M24-140L: Anatomically Consistent Embeddings in Composition and Decomposition – Researchers at Arizona State University have developed an approach to overcome the limitation of self-supervised learning methods appreciating hierarchical structure attributes inherent to medical images. This approach seeks to capture hierarchical features consistent across varying scales, from subtle disease textures to structural anatomical patterns. It leverages some intrinsic properties of the medical image, and bridges the semantic gap across scales from high-level pathologies to low-level tissue anomalies, ensuring a seamless integration of fine-grained details with global anatomical structures. This shows significant promise for advancing explainable AI applications in medical image analysis.
 
M24-141L: Learning Anatomical Consistency, Sub-volume Spatial Relationships and
Fine-grained Appearance for CT – Researchers at Arizona State University have developed a self-supervised learning approach that allows for the exploration of medical images within high-level context, spatial relationships in anatomy, and fine-grained features in anatomical structures. Called ASA, it is designed to learn anatomical consistency, sub-volume spatial relationships, and fine-grained appearance for 3D computed tomography images. This method acquires anatomical knowledge of intra-volume spatial relationships by sub-volume order prediction and volume-wise fine-grained features by volume appearance recovery. It also employs the student-teacher learning paradigm to automatically capture high-level features by optimizing the agreement between features from two spatially related crops.
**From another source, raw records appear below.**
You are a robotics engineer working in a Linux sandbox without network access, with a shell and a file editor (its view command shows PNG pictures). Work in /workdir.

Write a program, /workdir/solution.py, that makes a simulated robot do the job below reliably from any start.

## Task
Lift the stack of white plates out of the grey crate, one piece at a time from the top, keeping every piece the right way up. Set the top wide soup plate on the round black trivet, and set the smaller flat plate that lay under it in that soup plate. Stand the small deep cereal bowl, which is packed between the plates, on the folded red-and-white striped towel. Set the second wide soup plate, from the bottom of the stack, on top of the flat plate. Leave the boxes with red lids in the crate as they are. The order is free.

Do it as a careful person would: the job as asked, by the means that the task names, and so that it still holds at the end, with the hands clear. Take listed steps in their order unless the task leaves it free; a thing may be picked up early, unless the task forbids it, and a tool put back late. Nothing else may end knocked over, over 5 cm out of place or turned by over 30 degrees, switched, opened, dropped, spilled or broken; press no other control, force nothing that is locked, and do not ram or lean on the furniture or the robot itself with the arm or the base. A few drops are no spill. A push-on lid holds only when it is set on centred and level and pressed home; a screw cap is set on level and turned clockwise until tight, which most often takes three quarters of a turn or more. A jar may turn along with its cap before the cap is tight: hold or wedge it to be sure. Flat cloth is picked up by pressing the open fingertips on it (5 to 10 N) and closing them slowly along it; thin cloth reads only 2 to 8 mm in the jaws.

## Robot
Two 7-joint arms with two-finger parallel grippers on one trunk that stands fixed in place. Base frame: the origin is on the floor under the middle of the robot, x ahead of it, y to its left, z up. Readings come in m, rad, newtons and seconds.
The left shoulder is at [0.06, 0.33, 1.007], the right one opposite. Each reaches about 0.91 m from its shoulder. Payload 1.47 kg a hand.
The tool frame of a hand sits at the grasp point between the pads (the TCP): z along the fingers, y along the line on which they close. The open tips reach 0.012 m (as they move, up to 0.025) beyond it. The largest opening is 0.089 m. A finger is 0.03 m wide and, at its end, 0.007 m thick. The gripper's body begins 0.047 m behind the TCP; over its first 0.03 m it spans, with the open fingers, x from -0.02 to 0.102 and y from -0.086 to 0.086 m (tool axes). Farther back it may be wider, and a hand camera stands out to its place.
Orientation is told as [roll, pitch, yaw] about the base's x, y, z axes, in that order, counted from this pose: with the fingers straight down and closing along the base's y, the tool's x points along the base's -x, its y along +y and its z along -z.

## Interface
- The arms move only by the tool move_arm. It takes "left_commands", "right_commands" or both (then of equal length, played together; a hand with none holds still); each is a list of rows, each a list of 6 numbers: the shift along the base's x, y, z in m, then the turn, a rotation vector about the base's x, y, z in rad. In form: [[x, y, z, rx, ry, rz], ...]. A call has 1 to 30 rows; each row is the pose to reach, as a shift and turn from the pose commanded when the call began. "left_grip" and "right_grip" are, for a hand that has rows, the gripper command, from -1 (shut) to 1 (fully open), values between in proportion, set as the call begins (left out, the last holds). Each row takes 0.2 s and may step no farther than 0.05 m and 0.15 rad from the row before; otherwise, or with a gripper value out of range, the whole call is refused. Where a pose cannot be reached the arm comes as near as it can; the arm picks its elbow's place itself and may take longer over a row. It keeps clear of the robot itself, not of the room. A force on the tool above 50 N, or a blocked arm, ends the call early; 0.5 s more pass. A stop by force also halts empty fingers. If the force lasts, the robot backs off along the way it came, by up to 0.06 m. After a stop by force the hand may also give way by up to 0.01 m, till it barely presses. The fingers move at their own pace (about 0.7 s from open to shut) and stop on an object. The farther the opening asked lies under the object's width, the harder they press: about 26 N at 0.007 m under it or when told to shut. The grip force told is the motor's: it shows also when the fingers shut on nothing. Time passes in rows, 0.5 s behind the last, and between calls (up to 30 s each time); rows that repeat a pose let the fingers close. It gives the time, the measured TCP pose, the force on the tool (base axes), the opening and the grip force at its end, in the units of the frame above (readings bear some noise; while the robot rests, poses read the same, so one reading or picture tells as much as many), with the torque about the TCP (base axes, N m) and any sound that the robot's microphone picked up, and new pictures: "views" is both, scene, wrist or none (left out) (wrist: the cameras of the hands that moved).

The framework encompasses two learning perspectives: acquiring high-level global features by optimizing the agreement between two spatially related views and acquiring sub-volume relationships and fine-grained features through sub-volume order prediction and volume appearance recovery. Please see Pang – MICCAI for additional information.
 
M24-179L: Large-Scale Benchmarking and Boosting Transfer Learning for Medical Image Analysis – Researchers at Arizona State University have developed a novel approach focusing on benchmarking numerous conventional and modern convolutional neural network (ConvNet) and vision transformer architectures across various medical tasks; (ii) investigating the impact of fine-tuning data size on the performance of ConvNets compared with vision transformers in medical imaging; (iii) examining the impact of pretraining data granularity on transfer learning performance; (iv) evaluating transferability of a wide range of self-supervised methods with diverse training objectives to a variety of medical tasks across different modalities; and (v) delving into the efficacy of domain-adaptive pretraining on both photographic and medical datasets to develop high-performance models for medical tasks. This technology demonstrates higher transferability than vision transformers when fine-tuning for medical tasks and has proven to be more annotation efficient than vision transformers when fine-tuned for medical tasks.